Podobno system potrzebuje do 2 godzin, aby odesłać potwierdzenie. W moim przypadku było to praktycznie od razu. W oknie Moje rozliczenia, nasz formularz pojawi się w zakładce Wysłane i przyjęte . Po przejściu do tej zakładki zobaczymy też link “Pobierz urzędowe potwierdzenie odbioru“. Klikamy i zapisujemy – to właśnie UPO czyli dowód, że nasz doroczny obowiązek wobec fiskusa został wypełniony.

UPO 

Oczywiście tu zamieściłam tylko nagłówek – cały dokument jest bardzo spersonalizowany. Ja osobiście zawsze dodatkowo jeszcze drukuję zarówno UPO jak i sam formularz. Awarie komputera się zdarzają (wiem coś o tym), a w razie kontroli – urząd i tak będzie chciał papier.
A tak na marginesie –  z rozliczenia rocznego wyszła mi nadpłata. Przelew pojawił się na moim koncie 10 dni po wysłaniu.  

 

Wypełnianie e-PITa

W ramach kontynuacji wątku elektronicznego rozliczenia z Urzędem Skarbowym – pora na wybranie i wypełnienie formularza PIT.
O samej instalacji programu e-Deklaracje pisałam tu:
e-PIT pierwsze starcie
Przy pierwszym wejściu do programu program będzie chciał utworzyć domyślny profil użytkownika czyli podatnika, którego każde rozliczenie dotyczy. Jeżeli z programu korzysta więcej osób – dodanie nowego czy zmianę profilu możemy ustawić w tym miejscu:

 e-Deklaracje

Ja swój profil do ilustracji poruszania się po aplikacji nazwałam PODATNIK TESTOWY. U góry widoczny jest załadowany akutalny profil, kliknięcie w niego powoduje otwarcie nowego okna i możliwość dodania czy zmiany profilu. Powrót do menu głównego zawsze jest z lewej strony u góry.
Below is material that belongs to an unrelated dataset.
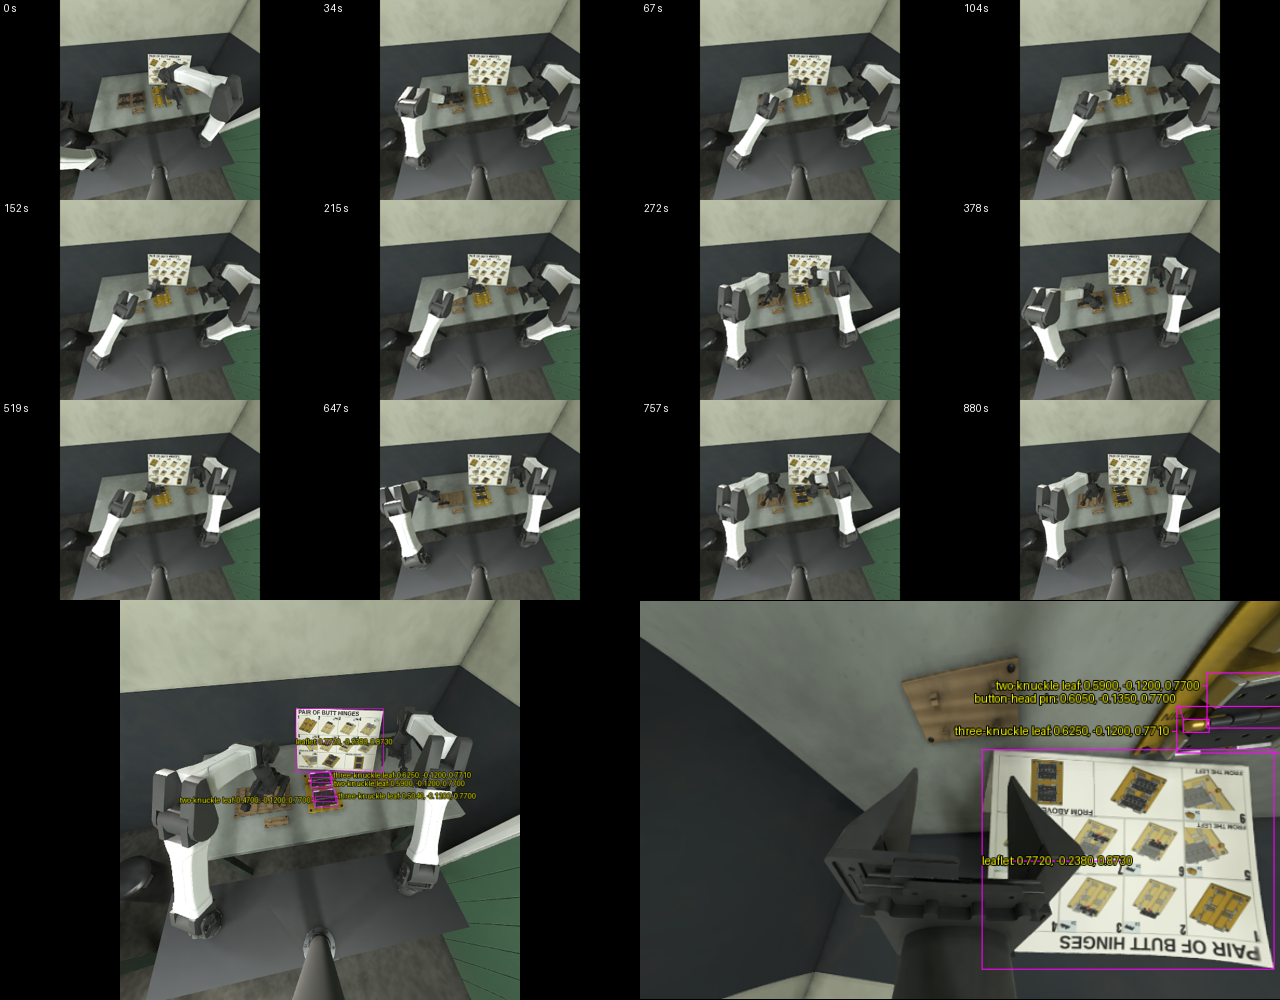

Przystępując do rozliczenia klikamy w Katalog Formularzy i w nowym oknie wybieramy właściwy PIT. Ja wybrałam tu PIT-37. Po załadowaniu formularza warto zwrócić uwagę na na przycisk Podświetl pola w prawym górnym rogu formularza.

e-PIT 

Gdy jest włączony – każde wymagalne pole formularza jest zaznaczone na czerwono.
Tam gdzie są rozwijalne listy – zdecydowanie lepiej jest z nich skorzystać. Pozwoli to na uniknięcie błędów.

 e-PIT

Dotyczy to także nazw administracyjnych miejscowości, gmin czy powiatów. 

Kolejne pola wypełniamy standardowo, pamiętajac o tym, że pozycje wyliczalne (czyli te które są wynikiem obliczeń) – wypełniają się same.
W części H formularza znajduje sie takze bezpośredni link do wyszukiwarki OPP (organizacji pożytku publicznego), którym możemy przekazać nasz 1% podatku. Wystarczy wpisać numer KRS. Część I służy do ich ewentualnego uszczegółowienia celu.
Jeżeli ktoś nie ma swojego pomysłu – zachęcam do pomocy Julce Formelli:
Warto pomagać

W kolejnych notkach opiszę jak dołożyć załączniki, sprawdzić, wysłać i otrzymać potwierdzenie.

e-PIT – pierwsze starcie

Do terminu złożenia rocznego zeznania podatkowego pozostało 1,5 miesiąca. Niby jest jeszcze czas, ale zabieranie się do tego na ostatnią chwilę może być niebezpieczne. Lepiej mieć wszystko przygotowane. Nawet jeżeli wiemy, że trzeba będzie dopłacić, to też warto wiedzieć – ile dokładnie. Po co mieć niemiłą niespodziankę i to zaraz po świętach, kiedy to finanse z reguły są nieco nadszarpnięte. Przy okazji warto też sprawdzić, czy na pewno mamy wszystkie rachunki np. za internet. W końcu samo wypełnienie PIT-a wcale nie jest jednoznaczne z jego natychmiastowym wysłaniem i koniecznością zapłacenia kwoty podatku.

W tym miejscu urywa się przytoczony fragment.